6th August 2015
Annual house price growth slowed during July following a spike in June although Halifax claims the underlying pace remains strong.
According to the lender prices firmed by 7.9% in July down from 9.6% in the previous month, while house prices fell by 0.6% month-on-month, taking the average UK property value back to £198,883.
Stephen Noakes, managing director, retail customer products said: “The underlying pace of house price growth remains robust notwithstanding the easing in July. Continuing economic recovery, earnings growth in excess of consumer price inflation and very low mortgage rates all underpin housing demand.
“Supply is highly restricted with the stock of homes available for sale falling further to new record lows. This combination of well-supported demand and tight supply is likely to ensure that house price growth remains relatively strong in the near-term.”
Howard Archer, chief UK and European economist at IHS Global Insight highlighted that the Halifax data has been notably more volatile than other house price measures in recent months and stronger overall than most.
“Indeed, despite July’s retreat, annual house price inflation on the Halifax’s measure at 7.9% in the three months to July is still more than double the Nationwide’s rate of 3.5% in July. This highlights the need to not pin too much weight on one particular house price survey or measure but to try and take an overall view from the data,” he added.
Taking an overall view of house prices based on the various surveys, Archer’s current forecast is for house prices to rise by 6% over 2015, falling to around 5% in 2016.

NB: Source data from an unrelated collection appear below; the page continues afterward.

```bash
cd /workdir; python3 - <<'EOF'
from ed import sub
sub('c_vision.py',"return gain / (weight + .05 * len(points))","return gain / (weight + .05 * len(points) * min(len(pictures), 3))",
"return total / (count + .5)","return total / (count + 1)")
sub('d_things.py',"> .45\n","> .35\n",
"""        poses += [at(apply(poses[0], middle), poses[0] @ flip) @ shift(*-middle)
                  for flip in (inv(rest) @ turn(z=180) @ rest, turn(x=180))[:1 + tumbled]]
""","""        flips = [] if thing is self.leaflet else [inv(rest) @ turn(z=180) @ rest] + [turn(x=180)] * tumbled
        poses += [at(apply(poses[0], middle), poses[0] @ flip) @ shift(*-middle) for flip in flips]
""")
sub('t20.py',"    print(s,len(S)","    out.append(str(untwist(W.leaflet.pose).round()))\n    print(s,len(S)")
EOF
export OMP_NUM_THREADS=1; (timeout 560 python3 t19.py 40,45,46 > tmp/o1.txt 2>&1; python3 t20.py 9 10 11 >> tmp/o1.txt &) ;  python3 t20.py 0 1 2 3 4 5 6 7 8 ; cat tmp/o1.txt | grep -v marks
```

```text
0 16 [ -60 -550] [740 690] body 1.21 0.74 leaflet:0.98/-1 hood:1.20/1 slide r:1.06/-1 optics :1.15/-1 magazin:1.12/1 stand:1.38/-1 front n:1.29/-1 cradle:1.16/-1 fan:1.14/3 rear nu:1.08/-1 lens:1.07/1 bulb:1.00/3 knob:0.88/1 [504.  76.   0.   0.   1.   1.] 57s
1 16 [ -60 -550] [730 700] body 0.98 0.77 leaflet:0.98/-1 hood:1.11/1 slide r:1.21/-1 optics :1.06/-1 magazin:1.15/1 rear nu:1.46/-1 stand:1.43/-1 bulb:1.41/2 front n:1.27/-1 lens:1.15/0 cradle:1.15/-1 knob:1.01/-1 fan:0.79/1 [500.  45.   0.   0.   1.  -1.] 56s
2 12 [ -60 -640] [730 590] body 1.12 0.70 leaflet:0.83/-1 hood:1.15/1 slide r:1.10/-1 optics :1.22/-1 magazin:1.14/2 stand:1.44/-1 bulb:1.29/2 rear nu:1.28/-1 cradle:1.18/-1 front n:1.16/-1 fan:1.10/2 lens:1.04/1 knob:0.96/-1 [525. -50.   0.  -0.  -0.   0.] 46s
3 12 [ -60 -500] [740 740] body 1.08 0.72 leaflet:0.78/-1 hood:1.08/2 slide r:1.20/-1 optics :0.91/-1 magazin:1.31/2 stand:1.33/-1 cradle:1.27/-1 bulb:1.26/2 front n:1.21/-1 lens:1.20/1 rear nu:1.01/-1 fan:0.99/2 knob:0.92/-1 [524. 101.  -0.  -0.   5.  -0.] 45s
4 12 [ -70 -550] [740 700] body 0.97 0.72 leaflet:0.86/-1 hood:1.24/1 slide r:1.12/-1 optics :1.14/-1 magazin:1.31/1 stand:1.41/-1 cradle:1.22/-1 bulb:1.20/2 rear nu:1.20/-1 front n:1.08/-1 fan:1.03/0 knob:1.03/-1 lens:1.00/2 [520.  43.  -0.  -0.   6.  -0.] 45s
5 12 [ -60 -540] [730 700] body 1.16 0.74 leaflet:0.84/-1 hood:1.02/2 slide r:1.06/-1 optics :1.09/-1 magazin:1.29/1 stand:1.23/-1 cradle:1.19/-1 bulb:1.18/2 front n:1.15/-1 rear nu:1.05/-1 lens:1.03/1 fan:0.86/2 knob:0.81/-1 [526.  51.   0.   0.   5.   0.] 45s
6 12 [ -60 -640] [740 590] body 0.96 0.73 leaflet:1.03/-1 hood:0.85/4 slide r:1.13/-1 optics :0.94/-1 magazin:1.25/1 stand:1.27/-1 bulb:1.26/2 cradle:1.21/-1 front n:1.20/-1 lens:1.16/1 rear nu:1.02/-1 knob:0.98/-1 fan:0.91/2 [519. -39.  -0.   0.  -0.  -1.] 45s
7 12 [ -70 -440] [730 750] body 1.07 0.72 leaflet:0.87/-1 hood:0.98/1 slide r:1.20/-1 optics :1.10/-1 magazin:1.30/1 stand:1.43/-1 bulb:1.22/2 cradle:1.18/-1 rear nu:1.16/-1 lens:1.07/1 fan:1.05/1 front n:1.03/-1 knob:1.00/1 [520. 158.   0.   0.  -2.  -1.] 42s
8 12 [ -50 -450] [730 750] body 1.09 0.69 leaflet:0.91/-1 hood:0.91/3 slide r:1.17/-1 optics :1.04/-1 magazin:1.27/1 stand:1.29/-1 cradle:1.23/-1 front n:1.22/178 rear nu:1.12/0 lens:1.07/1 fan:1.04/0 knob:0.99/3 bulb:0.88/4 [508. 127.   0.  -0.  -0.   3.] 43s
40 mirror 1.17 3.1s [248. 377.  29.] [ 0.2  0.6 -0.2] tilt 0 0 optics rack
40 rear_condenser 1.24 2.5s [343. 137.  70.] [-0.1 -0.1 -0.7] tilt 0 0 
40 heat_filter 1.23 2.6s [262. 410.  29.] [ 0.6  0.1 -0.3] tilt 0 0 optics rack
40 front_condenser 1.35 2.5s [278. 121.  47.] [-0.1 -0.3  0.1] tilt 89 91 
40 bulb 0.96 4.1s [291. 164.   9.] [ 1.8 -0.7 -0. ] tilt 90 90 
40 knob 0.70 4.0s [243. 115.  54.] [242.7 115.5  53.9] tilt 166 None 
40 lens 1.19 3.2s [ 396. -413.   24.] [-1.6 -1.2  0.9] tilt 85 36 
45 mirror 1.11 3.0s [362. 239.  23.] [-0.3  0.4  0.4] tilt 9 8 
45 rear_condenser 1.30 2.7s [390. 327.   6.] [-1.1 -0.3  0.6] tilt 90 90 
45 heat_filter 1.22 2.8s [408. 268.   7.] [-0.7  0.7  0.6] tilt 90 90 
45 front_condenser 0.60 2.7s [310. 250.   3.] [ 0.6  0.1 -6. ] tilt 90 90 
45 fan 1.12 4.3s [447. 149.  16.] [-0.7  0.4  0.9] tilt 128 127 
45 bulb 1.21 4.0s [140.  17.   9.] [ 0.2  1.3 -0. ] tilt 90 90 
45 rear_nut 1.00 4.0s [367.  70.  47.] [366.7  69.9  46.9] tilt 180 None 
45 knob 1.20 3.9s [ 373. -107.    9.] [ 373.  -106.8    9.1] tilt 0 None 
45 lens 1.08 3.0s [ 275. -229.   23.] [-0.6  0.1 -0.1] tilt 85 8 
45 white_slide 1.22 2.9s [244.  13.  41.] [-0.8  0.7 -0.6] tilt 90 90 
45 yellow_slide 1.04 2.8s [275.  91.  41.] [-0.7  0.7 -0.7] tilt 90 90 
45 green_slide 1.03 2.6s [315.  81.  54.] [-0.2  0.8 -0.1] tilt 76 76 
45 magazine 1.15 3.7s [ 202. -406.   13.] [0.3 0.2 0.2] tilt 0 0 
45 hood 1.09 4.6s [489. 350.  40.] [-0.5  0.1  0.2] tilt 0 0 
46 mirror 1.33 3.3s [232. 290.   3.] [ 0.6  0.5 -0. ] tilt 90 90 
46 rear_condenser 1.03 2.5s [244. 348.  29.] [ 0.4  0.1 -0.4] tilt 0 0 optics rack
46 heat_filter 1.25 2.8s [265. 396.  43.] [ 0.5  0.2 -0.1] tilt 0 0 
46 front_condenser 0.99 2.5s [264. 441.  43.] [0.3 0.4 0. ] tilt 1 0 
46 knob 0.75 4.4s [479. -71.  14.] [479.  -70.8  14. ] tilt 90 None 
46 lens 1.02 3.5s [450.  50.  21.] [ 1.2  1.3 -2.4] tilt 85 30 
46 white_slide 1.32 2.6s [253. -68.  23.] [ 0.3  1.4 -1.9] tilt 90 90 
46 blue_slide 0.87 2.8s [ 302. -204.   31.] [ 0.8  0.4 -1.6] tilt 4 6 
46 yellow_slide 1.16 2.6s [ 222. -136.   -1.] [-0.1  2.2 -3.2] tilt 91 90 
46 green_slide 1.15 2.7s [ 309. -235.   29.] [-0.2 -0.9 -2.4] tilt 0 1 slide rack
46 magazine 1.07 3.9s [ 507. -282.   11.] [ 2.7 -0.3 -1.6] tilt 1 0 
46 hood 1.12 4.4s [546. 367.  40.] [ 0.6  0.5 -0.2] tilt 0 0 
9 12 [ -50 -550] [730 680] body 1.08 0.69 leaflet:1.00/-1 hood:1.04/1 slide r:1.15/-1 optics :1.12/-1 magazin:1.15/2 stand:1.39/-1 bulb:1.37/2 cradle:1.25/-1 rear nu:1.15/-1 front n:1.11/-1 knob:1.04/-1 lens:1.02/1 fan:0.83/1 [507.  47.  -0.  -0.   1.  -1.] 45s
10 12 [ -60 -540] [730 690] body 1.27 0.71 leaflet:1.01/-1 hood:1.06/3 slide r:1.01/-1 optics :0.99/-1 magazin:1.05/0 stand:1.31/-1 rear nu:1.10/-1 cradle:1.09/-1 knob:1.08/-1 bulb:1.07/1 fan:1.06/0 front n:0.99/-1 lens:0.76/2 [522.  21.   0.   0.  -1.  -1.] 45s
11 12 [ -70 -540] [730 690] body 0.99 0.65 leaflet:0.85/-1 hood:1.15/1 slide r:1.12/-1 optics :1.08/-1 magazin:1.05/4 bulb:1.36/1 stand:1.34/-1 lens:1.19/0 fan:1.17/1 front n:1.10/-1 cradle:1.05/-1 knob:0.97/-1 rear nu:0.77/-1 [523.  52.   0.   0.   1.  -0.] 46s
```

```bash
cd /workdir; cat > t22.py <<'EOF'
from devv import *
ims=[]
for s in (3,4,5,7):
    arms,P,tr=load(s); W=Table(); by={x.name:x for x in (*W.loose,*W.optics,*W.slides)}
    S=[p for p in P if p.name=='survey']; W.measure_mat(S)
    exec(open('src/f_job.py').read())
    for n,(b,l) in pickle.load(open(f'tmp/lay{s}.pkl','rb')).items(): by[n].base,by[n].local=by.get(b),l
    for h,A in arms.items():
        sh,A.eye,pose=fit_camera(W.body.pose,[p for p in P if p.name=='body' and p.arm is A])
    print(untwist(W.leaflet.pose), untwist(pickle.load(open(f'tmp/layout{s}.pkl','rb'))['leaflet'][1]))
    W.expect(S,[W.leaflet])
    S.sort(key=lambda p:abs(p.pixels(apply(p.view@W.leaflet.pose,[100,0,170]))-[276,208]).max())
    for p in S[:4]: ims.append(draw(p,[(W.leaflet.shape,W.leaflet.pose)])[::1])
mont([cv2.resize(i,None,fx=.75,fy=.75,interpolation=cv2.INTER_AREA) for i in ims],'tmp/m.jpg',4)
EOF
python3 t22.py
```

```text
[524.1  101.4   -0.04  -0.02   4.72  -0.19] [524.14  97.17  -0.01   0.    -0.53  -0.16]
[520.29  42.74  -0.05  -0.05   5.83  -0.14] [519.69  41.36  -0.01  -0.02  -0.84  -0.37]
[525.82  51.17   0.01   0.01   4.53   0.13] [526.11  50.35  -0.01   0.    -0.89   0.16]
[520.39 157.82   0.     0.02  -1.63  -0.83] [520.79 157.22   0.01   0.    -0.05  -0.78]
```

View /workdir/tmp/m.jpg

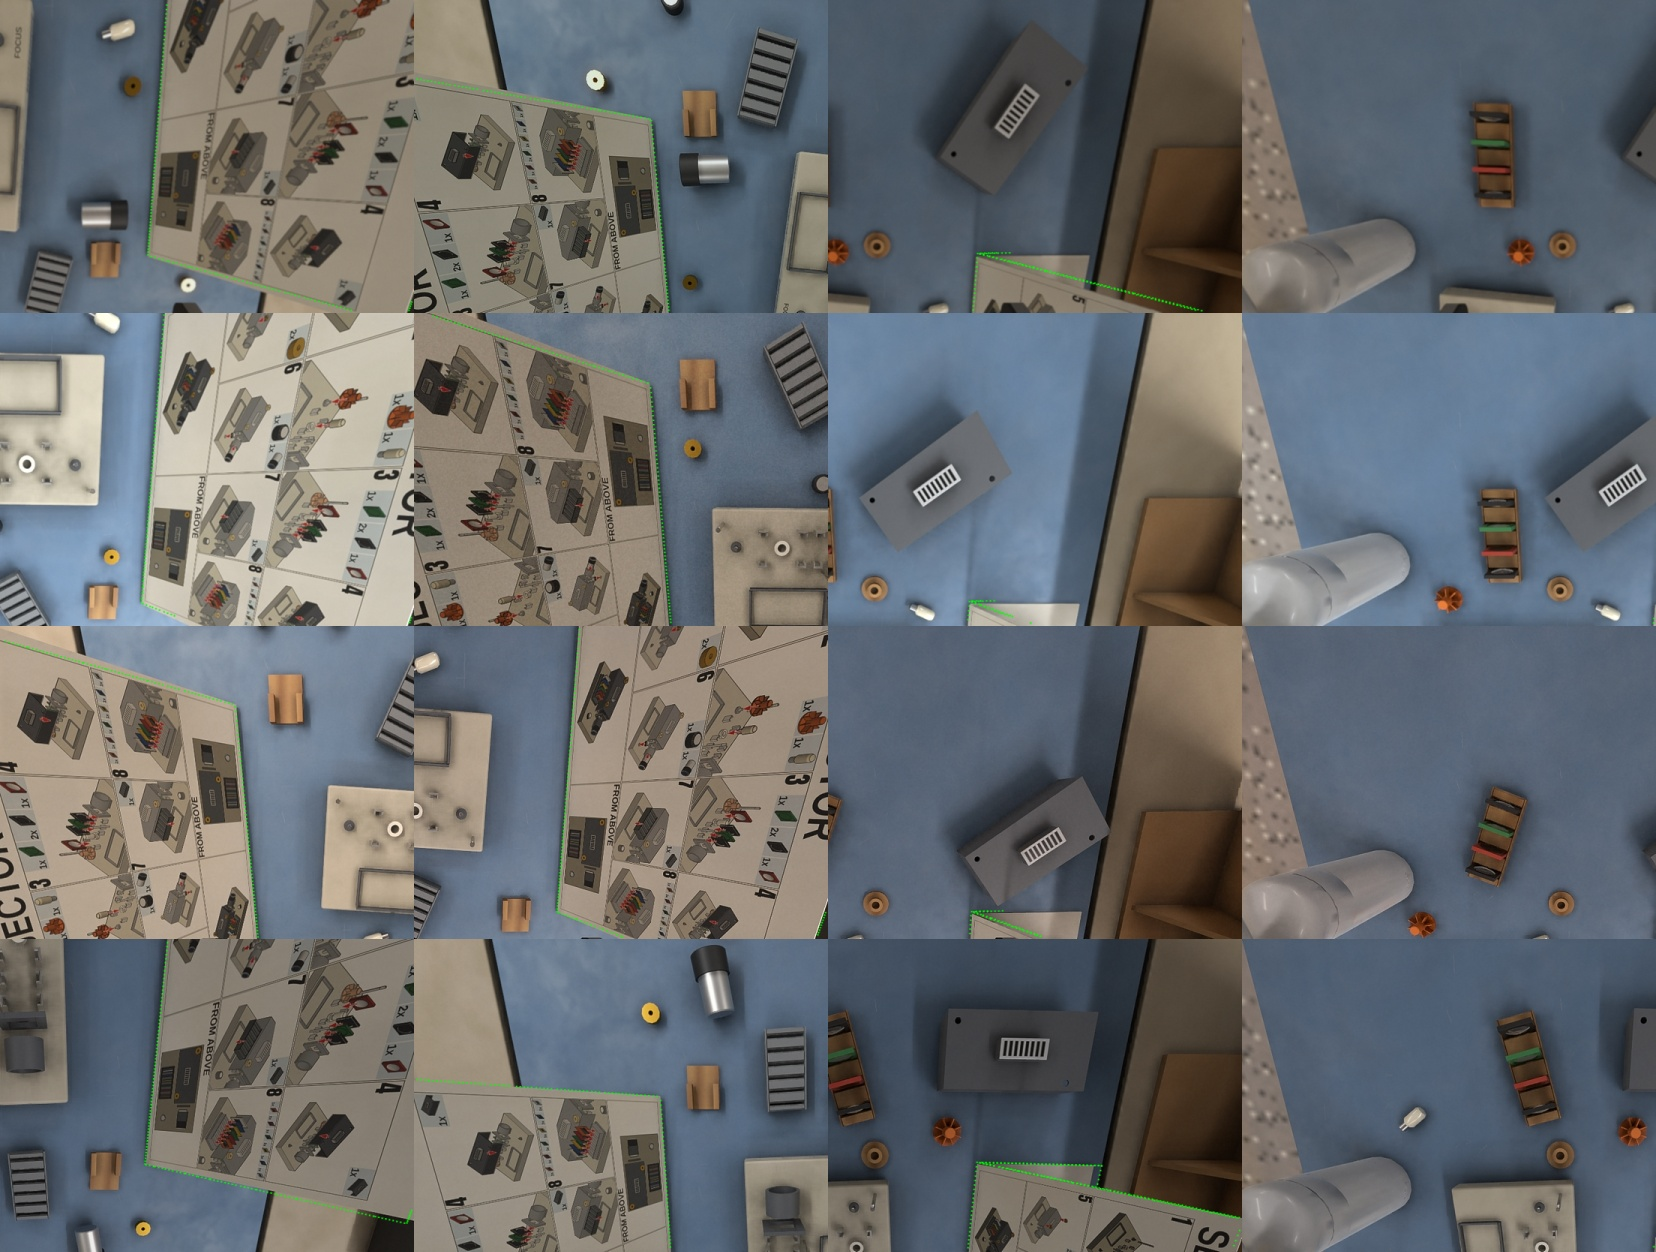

Archer said: “Latest data and survey evidence largely indicate that housing market activity is on the up, and we suspect it will continue to improve amid generally supportive fundamentals, notably including strengthening earnings growth, higher employment, elevated consumer confidence and very low mortgage interest rates. Meanwhile, a shortage of properties coming on to the market is currently exerting increasing upward pressure on house prices.”